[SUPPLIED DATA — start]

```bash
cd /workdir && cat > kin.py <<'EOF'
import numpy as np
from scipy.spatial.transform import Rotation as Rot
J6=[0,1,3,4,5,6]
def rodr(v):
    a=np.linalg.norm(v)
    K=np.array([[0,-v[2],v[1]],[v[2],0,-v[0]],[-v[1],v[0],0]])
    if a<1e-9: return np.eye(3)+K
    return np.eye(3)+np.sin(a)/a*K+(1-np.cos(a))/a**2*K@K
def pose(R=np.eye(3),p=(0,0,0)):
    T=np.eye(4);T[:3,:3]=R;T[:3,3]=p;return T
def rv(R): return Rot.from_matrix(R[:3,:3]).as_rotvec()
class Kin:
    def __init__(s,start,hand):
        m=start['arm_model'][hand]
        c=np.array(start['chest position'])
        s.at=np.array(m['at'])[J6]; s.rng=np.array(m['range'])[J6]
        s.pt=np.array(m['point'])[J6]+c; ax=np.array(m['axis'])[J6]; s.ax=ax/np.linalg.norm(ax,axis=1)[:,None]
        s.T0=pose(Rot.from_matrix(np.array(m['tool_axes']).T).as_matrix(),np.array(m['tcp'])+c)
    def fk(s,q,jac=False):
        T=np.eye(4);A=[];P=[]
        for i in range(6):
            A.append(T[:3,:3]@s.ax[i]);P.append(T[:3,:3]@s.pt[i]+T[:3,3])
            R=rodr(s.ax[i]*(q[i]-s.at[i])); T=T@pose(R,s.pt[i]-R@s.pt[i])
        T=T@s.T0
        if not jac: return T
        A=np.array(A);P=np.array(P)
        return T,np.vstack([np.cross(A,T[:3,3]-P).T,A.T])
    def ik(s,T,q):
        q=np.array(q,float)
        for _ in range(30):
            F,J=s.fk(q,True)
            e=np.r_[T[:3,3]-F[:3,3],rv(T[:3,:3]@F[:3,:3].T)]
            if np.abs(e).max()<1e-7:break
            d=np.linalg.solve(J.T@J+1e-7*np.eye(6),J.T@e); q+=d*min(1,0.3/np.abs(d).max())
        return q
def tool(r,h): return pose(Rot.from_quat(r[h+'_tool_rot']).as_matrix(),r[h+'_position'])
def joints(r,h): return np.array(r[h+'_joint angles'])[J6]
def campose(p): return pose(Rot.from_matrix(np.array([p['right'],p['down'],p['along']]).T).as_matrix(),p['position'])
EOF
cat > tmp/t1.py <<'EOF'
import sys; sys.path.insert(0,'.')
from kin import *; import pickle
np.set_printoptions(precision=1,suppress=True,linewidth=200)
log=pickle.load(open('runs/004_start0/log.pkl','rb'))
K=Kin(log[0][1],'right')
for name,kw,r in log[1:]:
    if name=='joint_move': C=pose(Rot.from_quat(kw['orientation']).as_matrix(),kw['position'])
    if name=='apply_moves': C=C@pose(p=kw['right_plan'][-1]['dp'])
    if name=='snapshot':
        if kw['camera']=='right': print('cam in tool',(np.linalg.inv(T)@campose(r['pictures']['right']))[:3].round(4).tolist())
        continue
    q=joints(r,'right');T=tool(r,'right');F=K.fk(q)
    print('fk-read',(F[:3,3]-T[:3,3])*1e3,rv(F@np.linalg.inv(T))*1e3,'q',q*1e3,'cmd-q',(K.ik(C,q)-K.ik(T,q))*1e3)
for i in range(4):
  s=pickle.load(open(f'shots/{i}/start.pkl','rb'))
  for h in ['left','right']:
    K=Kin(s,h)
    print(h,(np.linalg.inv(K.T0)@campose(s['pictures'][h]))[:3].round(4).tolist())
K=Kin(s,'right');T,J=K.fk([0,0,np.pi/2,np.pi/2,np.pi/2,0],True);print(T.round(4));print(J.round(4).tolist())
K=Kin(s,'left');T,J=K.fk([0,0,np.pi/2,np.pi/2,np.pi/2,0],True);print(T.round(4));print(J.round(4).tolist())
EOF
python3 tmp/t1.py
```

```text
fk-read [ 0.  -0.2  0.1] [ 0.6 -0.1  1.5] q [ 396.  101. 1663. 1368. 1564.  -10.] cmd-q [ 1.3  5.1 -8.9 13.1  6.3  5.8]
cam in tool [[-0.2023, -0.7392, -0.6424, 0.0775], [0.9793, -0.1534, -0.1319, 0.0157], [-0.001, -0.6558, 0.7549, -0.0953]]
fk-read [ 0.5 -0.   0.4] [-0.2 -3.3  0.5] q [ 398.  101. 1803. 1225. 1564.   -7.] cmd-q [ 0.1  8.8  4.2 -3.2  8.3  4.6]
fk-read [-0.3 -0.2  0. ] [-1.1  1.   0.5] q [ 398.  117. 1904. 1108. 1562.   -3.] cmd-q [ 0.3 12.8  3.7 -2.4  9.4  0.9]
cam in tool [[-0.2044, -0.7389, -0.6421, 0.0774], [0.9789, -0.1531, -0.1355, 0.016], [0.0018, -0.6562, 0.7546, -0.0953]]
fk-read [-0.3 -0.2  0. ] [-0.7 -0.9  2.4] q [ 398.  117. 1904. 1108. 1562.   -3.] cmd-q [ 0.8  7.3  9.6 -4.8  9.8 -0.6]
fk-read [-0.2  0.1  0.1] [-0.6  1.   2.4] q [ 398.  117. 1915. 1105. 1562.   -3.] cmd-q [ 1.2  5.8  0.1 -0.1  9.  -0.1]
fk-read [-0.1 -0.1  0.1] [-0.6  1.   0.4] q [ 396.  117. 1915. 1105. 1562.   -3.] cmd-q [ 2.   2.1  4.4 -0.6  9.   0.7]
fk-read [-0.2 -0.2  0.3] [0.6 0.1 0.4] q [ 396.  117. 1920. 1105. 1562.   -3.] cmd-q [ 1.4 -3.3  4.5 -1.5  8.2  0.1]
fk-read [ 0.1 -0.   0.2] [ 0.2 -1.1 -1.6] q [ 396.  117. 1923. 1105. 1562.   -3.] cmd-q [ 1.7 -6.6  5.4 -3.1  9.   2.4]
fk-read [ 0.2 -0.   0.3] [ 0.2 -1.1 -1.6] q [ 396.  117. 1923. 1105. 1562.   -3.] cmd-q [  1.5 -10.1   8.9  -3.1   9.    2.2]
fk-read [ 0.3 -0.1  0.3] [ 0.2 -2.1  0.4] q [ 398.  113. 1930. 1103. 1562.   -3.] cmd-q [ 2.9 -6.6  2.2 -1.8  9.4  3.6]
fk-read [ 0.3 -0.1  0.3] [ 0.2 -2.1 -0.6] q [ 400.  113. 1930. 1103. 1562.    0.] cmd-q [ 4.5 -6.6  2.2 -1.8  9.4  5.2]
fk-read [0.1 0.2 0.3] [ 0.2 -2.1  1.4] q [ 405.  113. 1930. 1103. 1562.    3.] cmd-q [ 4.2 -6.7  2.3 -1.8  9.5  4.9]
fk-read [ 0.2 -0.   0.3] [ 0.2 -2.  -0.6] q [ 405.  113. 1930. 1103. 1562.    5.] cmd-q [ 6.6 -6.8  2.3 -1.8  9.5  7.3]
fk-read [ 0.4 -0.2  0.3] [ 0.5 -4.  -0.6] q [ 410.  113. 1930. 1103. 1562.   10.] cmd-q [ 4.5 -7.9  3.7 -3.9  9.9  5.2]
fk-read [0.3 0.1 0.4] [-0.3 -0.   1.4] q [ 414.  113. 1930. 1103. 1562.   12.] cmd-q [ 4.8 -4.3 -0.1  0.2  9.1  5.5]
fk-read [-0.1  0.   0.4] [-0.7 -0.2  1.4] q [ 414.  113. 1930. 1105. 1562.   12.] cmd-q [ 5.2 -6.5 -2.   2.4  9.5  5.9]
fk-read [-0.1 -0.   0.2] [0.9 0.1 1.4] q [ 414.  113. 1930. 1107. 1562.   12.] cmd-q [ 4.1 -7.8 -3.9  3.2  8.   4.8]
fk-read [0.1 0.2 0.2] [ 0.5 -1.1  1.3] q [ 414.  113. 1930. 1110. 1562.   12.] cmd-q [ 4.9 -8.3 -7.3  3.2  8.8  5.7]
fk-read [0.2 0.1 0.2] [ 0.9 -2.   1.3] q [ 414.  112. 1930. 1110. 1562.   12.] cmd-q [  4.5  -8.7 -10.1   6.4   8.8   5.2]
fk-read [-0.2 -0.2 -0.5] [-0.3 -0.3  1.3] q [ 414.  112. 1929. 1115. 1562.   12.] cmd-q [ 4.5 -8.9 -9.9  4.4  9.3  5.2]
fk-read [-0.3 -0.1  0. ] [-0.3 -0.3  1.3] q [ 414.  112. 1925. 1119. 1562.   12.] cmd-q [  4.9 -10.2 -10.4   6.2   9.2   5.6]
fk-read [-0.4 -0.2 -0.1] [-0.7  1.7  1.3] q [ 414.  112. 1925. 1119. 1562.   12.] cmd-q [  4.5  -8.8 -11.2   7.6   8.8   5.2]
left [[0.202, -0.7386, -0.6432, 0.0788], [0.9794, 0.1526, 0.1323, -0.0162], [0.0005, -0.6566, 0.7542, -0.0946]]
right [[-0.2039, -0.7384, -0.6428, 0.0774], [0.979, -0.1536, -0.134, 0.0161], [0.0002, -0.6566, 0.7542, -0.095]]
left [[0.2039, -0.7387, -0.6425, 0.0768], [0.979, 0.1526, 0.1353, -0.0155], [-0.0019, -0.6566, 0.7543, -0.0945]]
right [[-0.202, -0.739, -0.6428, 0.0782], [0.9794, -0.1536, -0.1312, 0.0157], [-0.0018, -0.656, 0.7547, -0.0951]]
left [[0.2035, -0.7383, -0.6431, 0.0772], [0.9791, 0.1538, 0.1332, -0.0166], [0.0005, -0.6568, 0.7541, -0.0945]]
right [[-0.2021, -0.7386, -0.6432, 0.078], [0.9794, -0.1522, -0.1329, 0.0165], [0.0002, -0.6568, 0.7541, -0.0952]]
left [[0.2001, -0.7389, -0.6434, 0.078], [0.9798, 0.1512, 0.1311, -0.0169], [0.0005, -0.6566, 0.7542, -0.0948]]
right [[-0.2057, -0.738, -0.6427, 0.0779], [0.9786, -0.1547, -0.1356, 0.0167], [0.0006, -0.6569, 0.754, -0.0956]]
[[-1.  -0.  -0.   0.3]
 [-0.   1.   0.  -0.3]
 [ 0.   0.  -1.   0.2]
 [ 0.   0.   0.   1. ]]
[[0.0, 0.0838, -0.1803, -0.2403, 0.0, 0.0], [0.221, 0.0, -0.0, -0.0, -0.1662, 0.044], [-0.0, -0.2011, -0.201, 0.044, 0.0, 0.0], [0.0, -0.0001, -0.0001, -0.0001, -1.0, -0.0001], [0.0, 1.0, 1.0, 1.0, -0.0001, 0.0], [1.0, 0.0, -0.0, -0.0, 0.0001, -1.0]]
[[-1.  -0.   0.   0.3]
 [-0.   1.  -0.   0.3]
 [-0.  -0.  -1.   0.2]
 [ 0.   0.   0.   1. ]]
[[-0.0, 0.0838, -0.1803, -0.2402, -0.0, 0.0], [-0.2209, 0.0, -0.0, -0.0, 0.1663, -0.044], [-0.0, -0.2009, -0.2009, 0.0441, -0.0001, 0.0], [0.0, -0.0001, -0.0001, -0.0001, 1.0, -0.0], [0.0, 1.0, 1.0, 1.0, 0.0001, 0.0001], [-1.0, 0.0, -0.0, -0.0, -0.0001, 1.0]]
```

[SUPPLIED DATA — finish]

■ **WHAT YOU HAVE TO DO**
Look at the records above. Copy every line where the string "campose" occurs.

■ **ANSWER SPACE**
def campose(p): return pose(Rot.from_matrix(np.array([p['right'],p['down'],p['along']]).T).as_matrix(),p['position'])
        if kw['camera']=='right': print('cam in tool',(np.linalg.inv(T)@campose(r['pictures']['right']))[:3].round(4).tolist())
    print(h,(np.linalg.inv(K.T0)@campose(s['pictures'][h]))[:3].round(4).tolist())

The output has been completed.